🤖 AI Summary
This work addresses the current lack of dedicated virtual testing platforms for advanced nuclear facilities, which hinders effective evaluation of emerging technologies such as artificial intelligence, digital twins, cyber-physical security, and robotics. To bridge this gap, the authors propose iFAN—an integrated digital twin ecosystem that uniquely combines a high-fidelity 3D environment, physics engine–driven radiation simulation, virtual reality, reinforcement learning, and cyber-physical security mechanisms. iFAN enables real-time data interaction and pre-deployment validation across nuclear plant operations, physical security, cybersecurity, and robotic tasks, thereby supporting closed-loop testing of multi-technology integration and autonomous capabilities.

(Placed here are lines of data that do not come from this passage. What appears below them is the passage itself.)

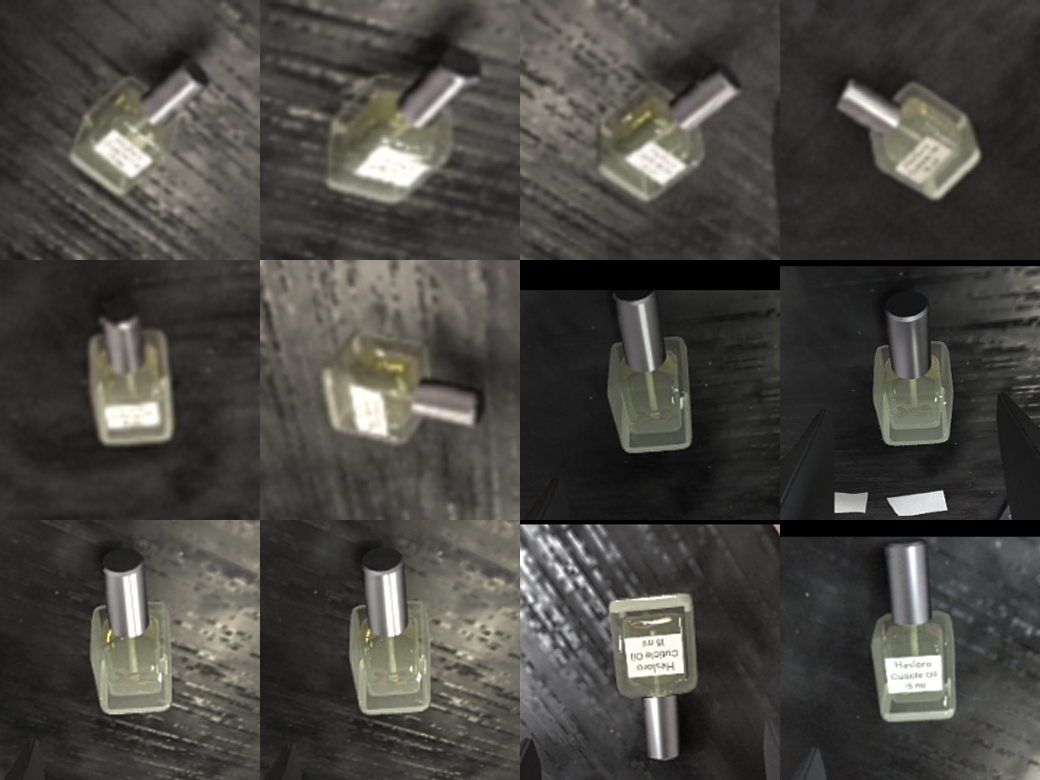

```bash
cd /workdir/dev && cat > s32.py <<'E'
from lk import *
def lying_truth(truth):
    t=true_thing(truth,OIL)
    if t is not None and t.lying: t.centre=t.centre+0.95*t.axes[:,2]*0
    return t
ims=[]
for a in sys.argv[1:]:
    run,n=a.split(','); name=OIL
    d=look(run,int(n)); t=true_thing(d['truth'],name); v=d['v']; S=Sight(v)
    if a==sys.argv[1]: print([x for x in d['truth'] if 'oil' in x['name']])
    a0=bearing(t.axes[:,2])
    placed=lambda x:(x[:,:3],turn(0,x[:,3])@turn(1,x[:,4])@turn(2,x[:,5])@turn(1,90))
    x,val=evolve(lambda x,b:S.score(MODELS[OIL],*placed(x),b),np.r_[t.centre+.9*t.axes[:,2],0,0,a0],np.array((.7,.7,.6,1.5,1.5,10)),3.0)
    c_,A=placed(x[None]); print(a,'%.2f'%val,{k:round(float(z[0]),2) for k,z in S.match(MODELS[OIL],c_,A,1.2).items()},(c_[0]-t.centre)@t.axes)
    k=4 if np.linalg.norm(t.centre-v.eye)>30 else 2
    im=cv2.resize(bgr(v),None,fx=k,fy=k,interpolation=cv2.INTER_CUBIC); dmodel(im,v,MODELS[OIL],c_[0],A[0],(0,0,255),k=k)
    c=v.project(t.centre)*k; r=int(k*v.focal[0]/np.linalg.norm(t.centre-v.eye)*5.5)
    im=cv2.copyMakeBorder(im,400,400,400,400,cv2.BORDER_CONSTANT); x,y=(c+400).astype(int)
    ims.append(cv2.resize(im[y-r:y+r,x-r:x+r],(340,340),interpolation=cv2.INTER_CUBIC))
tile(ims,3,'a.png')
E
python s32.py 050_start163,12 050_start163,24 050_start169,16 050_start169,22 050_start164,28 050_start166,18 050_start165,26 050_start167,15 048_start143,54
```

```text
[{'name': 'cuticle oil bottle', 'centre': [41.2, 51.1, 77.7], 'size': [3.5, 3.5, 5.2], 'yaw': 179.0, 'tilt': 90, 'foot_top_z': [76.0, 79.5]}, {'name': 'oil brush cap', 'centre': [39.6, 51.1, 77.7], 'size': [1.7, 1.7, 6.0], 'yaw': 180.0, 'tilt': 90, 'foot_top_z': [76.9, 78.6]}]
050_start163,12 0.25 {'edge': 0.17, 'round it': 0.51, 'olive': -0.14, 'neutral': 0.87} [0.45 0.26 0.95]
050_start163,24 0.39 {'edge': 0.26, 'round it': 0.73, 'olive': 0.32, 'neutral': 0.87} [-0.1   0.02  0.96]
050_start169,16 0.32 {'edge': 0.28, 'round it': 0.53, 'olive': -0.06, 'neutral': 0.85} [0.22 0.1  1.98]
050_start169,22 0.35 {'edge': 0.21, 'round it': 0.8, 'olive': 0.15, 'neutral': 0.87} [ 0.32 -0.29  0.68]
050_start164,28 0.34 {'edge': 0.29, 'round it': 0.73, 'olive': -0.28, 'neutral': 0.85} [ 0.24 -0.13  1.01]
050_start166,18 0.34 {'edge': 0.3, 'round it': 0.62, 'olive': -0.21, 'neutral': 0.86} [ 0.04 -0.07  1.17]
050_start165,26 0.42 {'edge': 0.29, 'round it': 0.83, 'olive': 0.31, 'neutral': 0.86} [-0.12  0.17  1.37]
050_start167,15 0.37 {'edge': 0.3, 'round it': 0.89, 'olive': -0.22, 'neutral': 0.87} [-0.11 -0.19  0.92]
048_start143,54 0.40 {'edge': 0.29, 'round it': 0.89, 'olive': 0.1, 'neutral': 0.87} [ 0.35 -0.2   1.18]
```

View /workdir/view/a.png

This platform establishes a scalable, secure, and efficient virtual verification infrastructure for next-generation nuclear energy systems characterized by high autonomy and resilience.
📝 Abstract
As nuclear facilities experience digital transformation and advanced reactor development, AI integration, cyber-physical security, and other emerging technologies such as autonomous robot operations are increasingly developed. However, evaluation and deployment is challenged by the lack of dedicated virtual testbeds. The Immersive Framework for Advanced Nuclear (iFAN) ecosystem is developed, a comprehensive digital twin framework with a realistic 3D environment with physics-based simulations. The iFAN ecosystem serves as a high-fidelity virtual testbed for plant operation, cybersecurity, physical security, and robotic operation, as it provides real-time data exchange for pre-deployment verification. Core features include virtual reality, reinforcement learning, radiation simulation, and cyber-physical security. In addition, the paper investigates various applications through potential operational scenarios. The iFAN ecosystem provides a versatile and secure architecture for validating the next generation of autonomous and cyber-resilient nuclear operations.